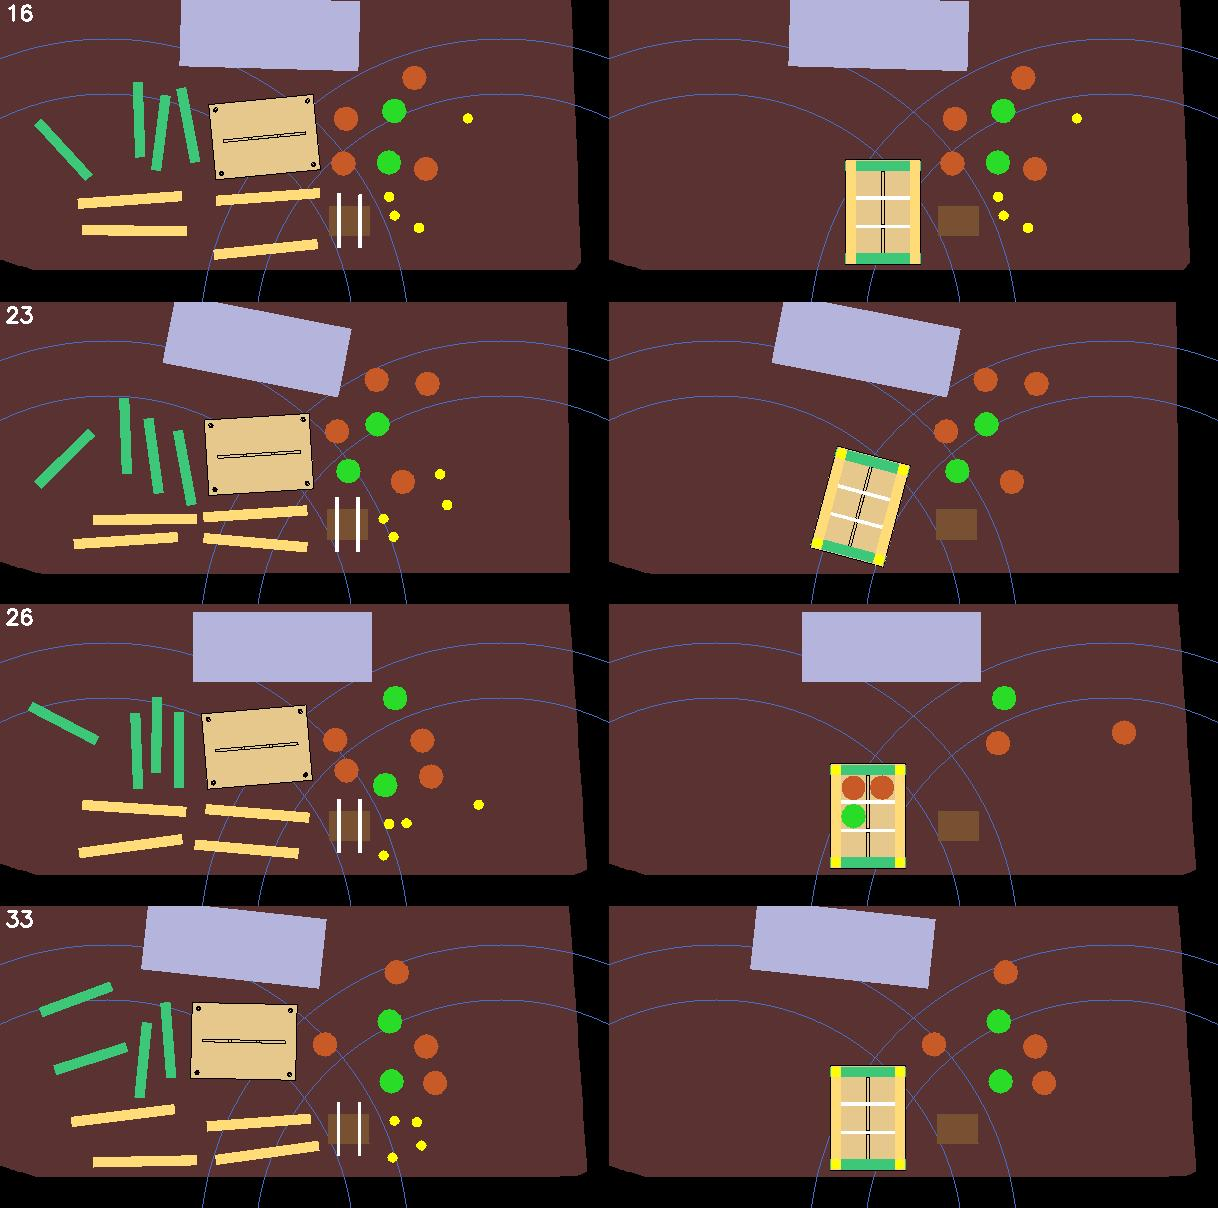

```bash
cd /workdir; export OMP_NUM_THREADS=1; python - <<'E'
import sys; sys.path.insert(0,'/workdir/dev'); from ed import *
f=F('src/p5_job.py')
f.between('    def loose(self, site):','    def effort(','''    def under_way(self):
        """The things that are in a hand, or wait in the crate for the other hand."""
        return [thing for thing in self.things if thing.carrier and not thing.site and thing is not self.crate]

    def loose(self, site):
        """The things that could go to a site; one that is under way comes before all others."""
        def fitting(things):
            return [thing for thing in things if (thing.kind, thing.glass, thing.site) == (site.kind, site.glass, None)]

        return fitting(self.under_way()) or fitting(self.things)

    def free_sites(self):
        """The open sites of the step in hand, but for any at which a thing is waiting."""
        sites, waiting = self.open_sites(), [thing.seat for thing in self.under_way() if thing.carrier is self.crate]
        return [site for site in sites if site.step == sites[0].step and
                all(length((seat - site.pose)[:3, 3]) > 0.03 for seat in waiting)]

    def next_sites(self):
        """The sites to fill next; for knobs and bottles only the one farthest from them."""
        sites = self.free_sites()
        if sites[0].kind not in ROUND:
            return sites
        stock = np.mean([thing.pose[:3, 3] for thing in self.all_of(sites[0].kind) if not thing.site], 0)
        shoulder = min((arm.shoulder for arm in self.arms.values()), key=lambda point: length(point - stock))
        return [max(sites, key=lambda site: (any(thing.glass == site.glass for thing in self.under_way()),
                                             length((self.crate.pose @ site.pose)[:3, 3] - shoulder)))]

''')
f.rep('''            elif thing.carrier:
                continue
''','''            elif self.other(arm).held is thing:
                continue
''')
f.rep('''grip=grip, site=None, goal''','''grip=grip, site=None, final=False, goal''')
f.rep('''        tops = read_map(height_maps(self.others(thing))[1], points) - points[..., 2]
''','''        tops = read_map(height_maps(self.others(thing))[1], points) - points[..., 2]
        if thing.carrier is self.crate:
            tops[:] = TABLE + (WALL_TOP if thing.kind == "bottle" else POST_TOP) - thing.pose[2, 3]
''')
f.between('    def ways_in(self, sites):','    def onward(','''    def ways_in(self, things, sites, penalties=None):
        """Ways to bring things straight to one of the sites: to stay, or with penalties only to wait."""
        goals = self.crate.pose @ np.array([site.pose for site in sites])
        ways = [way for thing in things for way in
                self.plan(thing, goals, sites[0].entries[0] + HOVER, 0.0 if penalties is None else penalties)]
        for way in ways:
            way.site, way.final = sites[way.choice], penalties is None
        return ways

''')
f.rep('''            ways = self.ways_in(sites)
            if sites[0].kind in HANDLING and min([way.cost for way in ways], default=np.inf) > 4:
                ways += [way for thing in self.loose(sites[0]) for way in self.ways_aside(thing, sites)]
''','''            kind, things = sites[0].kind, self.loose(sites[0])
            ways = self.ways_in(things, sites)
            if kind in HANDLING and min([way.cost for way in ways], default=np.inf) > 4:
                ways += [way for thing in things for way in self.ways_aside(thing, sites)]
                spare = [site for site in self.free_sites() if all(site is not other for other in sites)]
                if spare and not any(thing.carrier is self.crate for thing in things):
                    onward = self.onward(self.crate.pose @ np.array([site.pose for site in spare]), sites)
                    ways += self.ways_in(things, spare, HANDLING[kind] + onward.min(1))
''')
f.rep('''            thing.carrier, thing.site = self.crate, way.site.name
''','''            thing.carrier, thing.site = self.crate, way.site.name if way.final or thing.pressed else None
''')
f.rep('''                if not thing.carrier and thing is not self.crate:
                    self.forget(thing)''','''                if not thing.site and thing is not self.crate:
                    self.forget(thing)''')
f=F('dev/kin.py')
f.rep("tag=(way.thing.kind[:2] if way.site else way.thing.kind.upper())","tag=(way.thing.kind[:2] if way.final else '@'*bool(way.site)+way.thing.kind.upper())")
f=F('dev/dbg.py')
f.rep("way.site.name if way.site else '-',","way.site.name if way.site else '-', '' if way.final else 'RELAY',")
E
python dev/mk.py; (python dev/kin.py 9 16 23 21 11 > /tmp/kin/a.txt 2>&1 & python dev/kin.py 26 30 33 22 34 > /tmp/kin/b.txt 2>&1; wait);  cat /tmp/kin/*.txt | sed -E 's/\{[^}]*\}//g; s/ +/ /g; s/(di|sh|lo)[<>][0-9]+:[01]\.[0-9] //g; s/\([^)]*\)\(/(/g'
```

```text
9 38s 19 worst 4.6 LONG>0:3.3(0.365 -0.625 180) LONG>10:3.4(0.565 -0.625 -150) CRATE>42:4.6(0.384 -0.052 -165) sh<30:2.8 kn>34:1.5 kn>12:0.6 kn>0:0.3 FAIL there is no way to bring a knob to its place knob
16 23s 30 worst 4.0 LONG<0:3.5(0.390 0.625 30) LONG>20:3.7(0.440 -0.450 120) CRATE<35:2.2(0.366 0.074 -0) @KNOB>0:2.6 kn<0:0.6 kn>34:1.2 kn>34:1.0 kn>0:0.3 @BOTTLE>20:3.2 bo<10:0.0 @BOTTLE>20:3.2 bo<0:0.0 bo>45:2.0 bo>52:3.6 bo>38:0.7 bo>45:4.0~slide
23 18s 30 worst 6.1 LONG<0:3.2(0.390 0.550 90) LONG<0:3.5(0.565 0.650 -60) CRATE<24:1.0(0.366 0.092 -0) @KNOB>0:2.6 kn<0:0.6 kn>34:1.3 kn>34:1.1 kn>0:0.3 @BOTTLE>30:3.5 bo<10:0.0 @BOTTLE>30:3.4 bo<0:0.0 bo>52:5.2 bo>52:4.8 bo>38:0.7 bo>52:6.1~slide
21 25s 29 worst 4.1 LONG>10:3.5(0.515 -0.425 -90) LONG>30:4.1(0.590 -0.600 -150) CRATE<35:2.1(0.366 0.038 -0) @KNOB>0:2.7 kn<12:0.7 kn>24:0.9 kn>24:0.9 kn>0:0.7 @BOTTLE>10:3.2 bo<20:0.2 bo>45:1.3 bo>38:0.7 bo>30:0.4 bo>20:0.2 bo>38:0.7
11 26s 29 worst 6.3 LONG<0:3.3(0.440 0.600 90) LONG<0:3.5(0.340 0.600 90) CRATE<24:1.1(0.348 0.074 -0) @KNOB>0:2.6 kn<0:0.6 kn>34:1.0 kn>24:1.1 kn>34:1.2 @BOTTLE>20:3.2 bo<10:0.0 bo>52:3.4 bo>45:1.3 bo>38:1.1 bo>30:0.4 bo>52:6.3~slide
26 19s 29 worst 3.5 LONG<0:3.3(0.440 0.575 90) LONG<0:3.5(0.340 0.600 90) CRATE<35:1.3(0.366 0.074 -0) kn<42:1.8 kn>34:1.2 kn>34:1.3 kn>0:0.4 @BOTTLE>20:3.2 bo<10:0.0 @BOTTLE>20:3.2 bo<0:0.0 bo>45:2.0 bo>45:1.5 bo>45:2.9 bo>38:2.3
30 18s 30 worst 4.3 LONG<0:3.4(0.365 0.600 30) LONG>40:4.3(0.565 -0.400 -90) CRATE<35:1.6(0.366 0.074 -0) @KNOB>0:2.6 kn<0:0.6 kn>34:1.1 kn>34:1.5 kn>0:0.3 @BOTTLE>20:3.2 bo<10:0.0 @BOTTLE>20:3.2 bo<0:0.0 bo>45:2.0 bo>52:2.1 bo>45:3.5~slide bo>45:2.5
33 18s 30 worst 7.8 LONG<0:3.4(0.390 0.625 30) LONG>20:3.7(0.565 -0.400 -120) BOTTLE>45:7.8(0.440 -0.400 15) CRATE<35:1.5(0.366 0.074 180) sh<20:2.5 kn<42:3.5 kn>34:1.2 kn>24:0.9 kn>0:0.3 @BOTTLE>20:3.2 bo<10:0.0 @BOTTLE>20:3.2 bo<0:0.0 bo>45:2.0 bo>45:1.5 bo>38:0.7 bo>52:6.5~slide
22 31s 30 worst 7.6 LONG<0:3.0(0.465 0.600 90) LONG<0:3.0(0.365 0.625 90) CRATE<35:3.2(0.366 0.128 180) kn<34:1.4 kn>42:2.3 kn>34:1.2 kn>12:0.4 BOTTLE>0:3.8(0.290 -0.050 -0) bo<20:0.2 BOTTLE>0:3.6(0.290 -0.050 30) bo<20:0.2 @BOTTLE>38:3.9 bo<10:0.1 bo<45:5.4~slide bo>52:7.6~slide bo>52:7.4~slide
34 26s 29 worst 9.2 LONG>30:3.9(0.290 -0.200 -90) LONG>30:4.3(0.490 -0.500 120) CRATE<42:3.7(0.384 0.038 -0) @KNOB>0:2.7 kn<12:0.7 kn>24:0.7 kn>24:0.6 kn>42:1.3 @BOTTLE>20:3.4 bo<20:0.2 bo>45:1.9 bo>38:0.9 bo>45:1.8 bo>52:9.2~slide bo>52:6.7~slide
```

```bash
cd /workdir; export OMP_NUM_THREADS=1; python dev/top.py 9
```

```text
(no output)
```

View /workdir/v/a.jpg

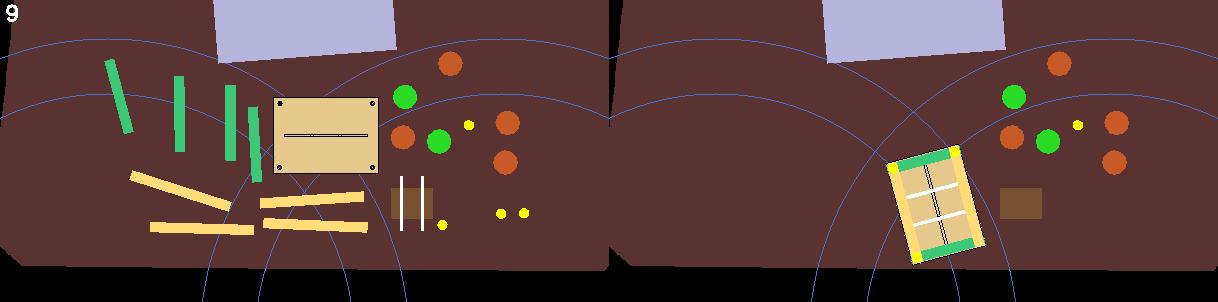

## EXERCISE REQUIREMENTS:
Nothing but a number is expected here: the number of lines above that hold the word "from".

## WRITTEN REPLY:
2